Sofi harnesses a suite of relatively low-tech approaches in an ingenious harmony — and could permanently change access to marine wildlife. Image supplied by MIT CSAIL.

MIT’s CSAIL lab has unveiled a soft-bodied, acoustically controlled swimming robot that has major implications for AUV technology and submarine wildlife monitoring.

Announced in a paper in Science Robotics on March 21, ‘SoFi’ and comprises of a suite of innovative technologies.

To start with, SoFi uses ultrasonic acoustic communications — sound waves, that travel much farther underwater than radio or radar, and elmininate one of the main needs for a tether, that keep many AUVs bound to a surface vessel. SoFi’s comms operate on a wavelength of 30-36 kilohertz, producing minimal disturbance, and mean SoFi can be controlled by a diver around 20 metres away.

Secondly, propulsion — SoFi is not driven by propellers, impellers or electric motors — but a simple system of water pumps and chambers that create lateral motion of SoFi’s ‘tail’ that mimics how real fish swim.

Sofi is designed to get as close as possible to aquatic wildlife, and the communications and propulsion systems create far less disturbance than traditional equivalents — a characteristic that should be enticing to any submarine application that requires extreme delicacy.

Such a simple propulsion system is made possible by the robot’s soft body — a tail of elastomer enables gentle force to produce the ‘swimming’ motion that pushes it through the water, with a set of ‘dorsal’ fins that can control pitch for diving or ascending, in conjunction with an internal buoyancy system that can also be controlled remotely.

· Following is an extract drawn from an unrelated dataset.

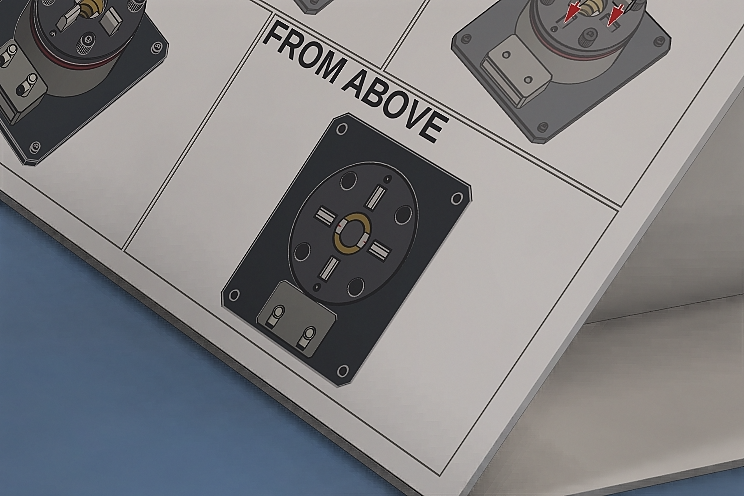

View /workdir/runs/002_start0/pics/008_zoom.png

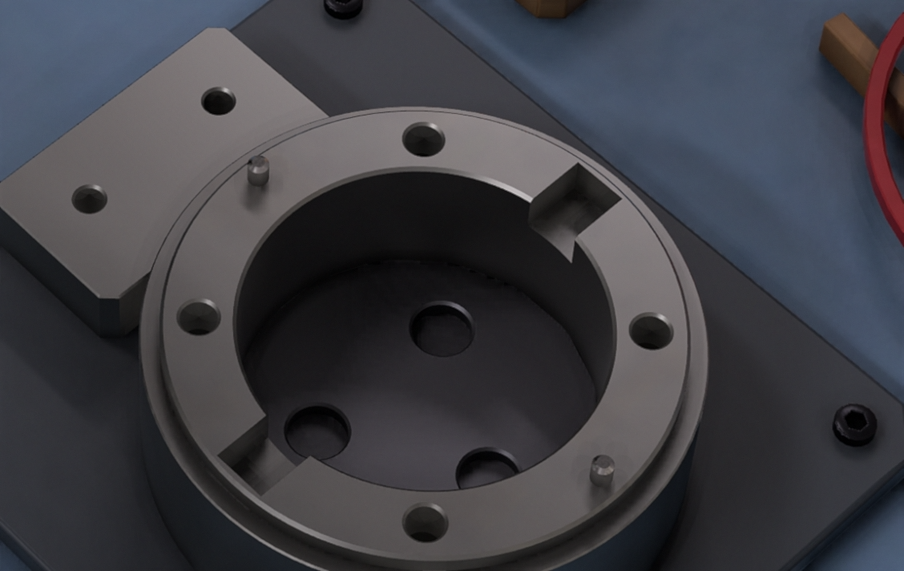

“To our knowledge, this is the first robotic fish that can swim untethered in three dimensions for extended periods of time,” said lead author of the study, CSAIL PhD candidate Robert Katzschmann.

“We are excited about the possibility of being able to use a system like this to get closer to marine life than humans can get on their own.”

SoFi is composed of relatively low-tech, inexpensive components, including 3D-printed parts, a linux microprocessor, a Super Nintendo controller, and a Li-Ion battery similar to those in laptops and smartphone — which means that this elegant, disruptive mix of materials and approaches could also revolutionise access to marine photography in a manner akin to the way consumer drones have permanently altered aerial photography.